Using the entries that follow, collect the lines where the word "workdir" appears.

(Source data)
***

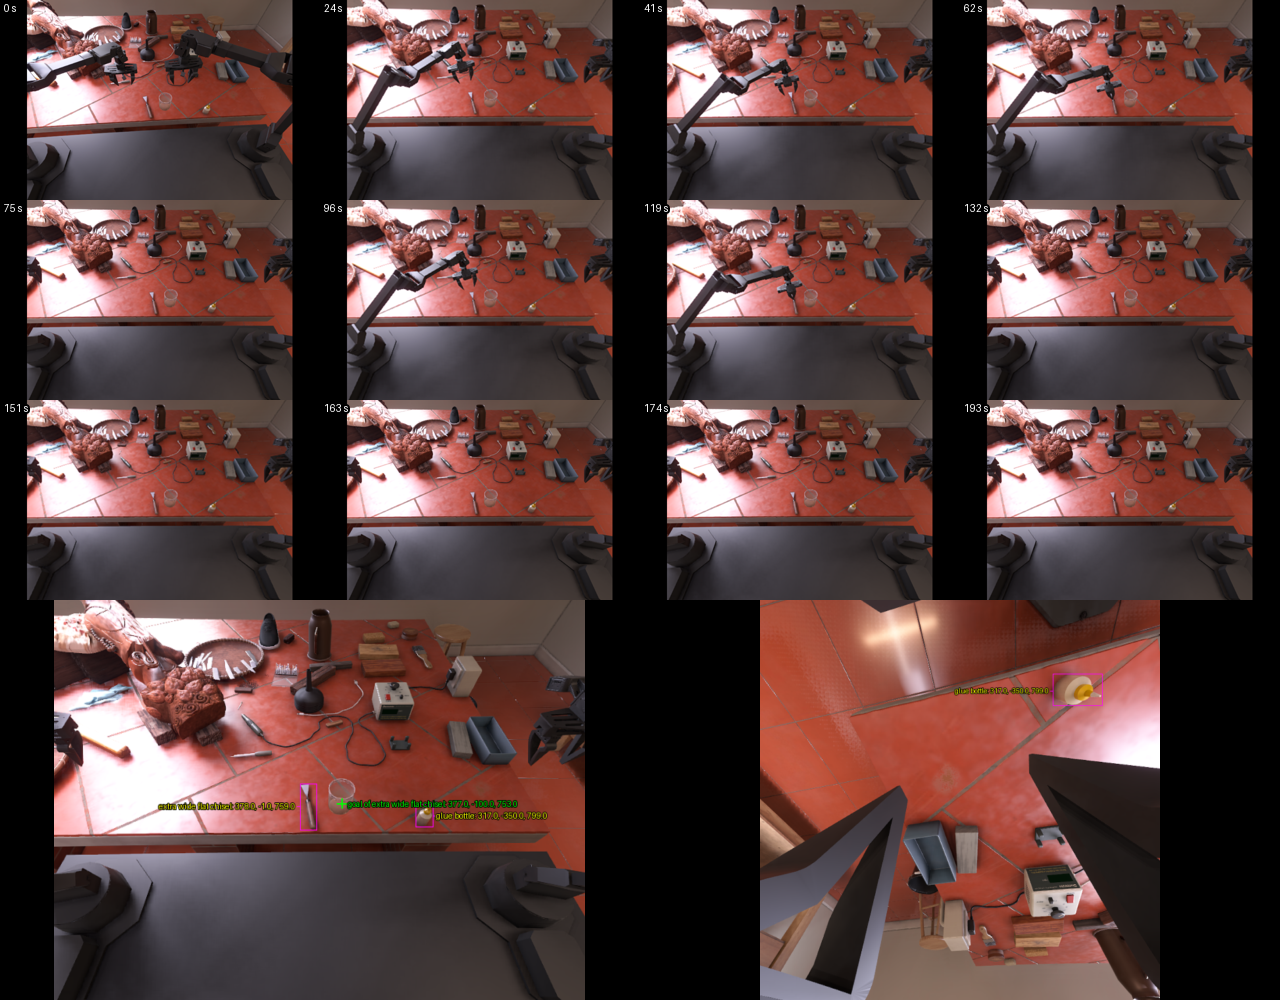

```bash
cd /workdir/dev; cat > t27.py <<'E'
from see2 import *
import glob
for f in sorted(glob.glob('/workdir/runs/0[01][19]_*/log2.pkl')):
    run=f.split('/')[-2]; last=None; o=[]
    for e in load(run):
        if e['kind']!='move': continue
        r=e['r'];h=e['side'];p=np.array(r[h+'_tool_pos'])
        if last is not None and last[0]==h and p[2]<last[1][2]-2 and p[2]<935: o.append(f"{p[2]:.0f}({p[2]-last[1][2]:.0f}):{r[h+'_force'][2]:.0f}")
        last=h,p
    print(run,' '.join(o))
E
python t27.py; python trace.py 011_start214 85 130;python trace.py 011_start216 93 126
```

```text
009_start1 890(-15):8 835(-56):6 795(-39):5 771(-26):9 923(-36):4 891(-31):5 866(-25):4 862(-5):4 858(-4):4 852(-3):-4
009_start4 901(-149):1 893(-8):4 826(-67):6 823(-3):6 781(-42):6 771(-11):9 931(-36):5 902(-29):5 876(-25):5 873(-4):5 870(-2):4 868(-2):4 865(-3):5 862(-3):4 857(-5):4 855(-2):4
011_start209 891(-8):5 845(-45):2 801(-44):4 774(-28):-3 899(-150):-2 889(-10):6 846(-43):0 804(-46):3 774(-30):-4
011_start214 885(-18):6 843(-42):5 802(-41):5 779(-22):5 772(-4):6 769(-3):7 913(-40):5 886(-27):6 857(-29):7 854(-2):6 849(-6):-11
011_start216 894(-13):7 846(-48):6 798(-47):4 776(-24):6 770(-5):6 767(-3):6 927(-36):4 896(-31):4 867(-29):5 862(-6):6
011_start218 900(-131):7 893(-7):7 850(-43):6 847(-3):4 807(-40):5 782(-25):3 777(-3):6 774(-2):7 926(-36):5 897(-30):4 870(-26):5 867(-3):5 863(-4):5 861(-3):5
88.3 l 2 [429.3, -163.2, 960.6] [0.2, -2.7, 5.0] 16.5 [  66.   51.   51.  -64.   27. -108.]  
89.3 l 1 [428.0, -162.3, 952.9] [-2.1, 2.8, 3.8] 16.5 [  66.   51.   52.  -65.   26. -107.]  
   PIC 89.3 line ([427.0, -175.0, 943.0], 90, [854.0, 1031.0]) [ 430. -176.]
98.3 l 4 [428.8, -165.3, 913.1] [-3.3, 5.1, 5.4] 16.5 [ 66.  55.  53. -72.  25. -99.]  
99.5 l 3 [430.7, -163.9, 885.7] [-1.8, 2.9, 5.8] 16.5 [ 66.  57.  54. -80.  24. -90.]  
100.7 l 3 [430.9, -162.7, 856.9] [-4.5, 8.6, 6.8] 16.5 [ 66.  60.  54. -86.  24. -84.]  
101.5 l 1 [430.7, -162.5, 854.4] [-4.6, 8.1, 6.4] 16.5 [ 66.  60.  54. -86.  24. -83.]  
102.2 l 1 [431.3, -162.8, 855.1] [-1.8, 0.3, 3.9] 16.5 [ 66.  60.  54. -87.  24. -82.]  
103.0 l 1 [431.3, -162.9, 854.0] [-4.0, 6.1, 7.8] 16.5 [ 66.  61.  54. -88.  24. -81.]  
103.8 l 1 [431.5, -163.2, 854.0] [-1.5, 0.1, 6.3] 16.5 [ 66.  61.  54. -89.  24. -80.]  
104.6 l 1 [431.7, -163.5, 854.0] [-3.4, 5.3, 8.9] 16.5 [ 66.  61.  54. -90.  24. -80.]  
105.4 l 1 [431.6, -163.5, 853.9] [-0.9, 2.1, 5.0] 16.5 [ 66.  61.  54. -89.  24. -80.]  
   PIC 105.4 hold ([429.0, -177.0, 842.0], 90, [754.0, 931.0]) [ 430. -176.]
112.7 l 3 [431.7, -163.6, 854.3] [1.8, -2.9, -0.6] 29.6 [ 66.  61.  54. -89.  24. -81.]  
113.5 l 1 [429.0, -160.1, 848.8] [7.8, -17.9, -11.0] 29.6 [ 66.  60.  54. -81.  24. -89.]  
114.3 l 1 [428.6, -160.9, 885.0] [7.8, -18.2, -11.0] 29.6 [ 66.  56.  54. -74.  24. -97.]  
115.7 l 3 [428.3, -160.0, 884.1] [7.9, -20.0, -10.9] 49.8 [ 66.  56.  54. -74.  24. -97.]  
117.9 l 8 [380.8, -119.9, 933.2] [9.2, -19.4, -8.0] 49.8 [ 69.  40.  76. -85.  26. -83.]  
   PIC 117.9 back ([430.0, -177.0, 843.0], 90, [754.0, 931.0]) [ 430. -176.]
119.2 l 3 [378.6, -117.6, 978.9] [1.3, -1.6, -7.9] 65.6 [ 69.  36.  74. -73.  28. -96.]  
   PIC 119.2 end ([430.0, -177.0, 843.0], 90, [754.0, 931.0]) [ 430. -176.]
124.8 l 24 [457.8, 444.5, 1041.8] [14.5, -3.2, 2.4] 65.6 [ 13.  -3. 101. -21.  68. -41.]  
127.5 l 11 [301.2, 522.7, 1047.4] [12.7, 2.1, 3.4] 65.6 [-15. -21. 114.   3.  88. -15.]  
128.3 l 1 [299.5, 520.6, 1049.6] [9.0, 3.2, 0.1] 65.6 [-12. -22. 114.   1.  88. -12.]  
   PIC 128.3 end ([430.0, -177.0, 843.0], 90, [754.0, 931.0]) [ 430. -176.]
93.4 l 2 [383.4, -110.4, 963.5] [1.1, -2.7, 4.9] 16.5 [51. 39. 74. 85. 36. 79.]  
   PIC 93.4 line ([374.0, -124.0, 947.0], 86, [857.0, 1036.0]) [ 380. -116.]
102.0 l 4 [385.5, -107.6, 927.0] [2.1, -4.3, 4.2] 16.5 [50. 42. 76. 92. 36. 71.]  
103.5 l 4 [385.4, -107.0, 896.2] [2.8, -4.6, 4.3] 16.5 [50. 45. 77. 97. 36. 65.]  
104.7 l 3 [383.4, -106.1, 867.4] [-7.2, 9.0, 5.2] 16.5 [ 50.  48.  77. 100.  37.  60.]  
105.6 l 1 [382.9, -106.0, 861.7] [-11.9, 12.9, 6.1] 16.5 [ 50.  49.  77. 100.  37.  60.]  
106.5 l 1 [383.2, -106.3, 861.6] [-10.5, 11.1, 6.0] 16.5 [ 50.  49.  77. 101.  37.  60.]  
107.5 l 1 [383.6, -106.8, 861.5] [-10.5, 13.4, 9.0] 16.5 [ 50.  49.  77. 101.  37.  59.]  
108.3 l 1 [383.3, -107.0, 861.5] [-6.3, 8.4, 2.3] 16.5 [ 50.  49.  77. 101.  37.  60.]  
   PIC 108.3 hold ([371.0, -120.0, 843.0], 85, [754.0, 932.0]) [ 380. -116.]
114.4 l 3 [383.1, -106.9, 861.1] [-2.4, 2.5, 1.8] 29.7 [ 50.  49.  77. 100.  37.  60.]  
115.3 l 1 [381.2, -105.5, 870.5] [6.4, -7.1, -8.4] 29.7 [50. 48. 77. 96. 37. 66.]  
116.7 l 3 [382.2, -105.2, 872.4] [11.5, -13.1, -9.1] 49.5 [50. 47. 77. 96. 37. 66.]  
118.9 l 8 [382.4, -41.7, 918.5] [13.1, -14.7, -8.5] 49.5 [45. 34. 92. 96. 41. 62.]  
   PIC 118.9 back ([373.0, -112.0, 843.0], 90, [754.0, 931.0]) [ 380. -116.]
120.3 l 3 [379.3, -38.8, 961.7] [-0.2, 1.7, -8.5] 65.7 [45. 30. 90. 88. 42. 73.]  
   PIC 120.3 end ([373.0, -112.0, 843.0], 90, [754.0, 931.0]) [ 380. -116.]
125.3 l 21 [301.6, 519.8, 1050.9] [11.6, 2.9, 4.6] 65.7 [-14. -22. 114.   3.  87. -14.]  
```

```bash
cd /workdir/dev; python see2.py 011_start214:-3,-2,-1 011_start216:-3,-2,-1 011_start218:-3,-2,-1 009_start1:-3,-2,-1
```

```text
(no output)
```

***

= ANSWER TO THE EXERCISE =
cd /workdir/dev; cat > t27.py <<'E'
for f in sorted(glob.glob('/workdir/runs/0[01][19]_*/log2.pkl')):
cd /workdir/dev; python see2.py 011_start214:-3,-2,-1 011_start216:-3,-2,-1 011_start218:-3,-2,-1 009_start1:-3,-2,-1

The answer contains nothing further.